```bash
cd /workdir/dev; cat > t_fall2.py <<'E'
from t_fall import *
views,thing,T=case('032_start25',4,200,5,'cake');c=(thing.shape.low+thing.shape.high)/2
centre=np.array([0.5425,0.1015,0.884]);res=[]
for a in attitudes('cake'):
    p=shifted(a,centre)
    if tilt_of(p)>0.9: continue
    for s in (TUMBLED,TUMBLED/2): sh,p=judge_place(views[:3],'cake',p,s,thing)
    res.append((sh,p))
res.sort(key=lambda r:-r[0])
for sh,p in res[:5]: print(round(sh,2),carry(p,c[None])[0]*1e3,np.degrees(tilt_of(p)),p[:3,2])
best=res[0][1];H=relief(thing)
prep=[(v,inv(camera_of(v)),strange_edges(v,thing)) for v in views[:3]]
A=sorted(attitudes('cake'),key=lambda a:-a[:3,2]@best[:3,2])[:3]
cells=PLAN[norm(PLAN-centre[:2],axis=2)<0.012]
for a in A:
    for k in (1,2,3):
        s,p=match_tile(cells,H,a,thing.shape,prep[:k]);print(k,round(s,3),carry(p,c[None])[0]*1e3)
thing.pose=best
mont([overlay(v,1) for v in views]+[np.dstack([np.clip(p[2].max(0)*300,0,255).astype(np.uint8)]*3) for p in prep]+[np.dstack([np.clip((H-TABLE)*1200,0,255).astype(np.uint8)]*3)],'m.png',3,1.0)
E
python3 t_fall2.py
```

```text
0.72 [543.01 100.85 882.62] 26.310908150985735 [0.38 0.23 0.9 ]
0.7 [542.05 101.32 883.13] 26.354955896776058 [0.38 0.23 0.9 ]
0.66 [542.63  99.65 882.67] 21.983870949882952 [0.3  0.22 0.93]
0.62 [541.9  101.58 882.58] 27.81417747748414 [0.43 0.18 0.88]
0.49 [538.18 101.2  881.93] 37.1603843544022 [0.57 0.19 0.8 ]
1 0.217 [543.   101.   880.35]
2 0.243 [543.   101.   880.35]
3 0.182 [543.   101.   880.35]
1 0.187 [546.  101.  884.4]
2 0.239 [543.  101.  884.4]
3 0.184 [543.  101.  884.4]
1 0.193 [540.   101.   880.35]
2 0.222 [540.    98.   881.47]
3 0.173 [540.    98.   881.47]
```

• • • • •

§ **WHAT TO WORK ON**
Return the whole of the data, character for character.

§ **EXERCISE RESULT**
```bash
cd /workdir/dev; cat > t_fall2.py <<'E'
from t_fall import *
views,thing,T=case('032_start25',4,200,5,'cake');c=(thing.shape.low+thing.shape.high)/2
centre=np.array([0.5425,0.1015,0.884]);res=[]
for a in attitudes('cake'):
    p=shifted(a,centre)
    if tilt_of(p)>0.9: continue
    for s in (TUMBLED,TUMBLED/2): sh,p=judge_place(views[:3],'cake',p,s,thing)
    res.append((sh,p))
res.sort(key=lambda r:-r[0])
for sh,p in res[:5]: print(round(sh,2),carry(p,c[None])[0]*1e3,np.degrees(tilt_of(p)),p[:3,2])
best=res[0][1];H=relief(thing)
prep=[(v,inv(camera_of(v)),strange_edges(v,thing)) for v in views[:3]]
A=sorted(attitudes('cake'),key=lambda a:-a[:3,2]@best[:3,2])[:3]
cells=PLAN[norm(PLAN-centre[:2],axis=2)<0.012]
for a in A:
    for k in (1,2,3):
        s,p=match_tile(cells,H,a,thing.shape,prep[:k]);print(k,round(s,3),carry(p,c[None])[0]*1e3)
thing.pose=best
mont([overlay(v,1) for v in views]+[np.dstack([np.clip(p[2].max(0)*300,0,255).astype(np.uint8)]*3) for p in prep]+[np.dstack([np.clip((H-TABLE)*1200,0,255).astype(np.uint8)]*3)],'m.png',3,1.0)
E
python3 t_fall2.py
```

```text
0.72 [543.01 100.85 882.62] 26.310908150985735 [0.38 0.23 0.9 ]
0.7 [542.05 101.32 883.13] 26.354955896776058 [0.38 0.23 0.9 ]
0.66 [542.63  99.65 882.67] 21.983870949882952 [0.3  0.22 0.93]
0.62 [541.9  101.58 882.58] 27.81417747748414 [0.43 0.18 0.88]
0.49 [538.18 101.2  881.93] 37.1603843544022 [0.57 0.19 0.8 ]
1 0.217 [543.   101.   880.35]
2 0.243 [543.   101.   880.35]
3 0.182 [543.   101.   880.35]
1 0.187 [546.  101.  884.4]
2 0.239 [543.  101.  884.4]
3 0.184 [543.  101.  884.4]
1 0.193 [540.   101.   880.35]
2 0.222 [540.    98.   881.47]
3 0.173 [540.    98.   881.47]
```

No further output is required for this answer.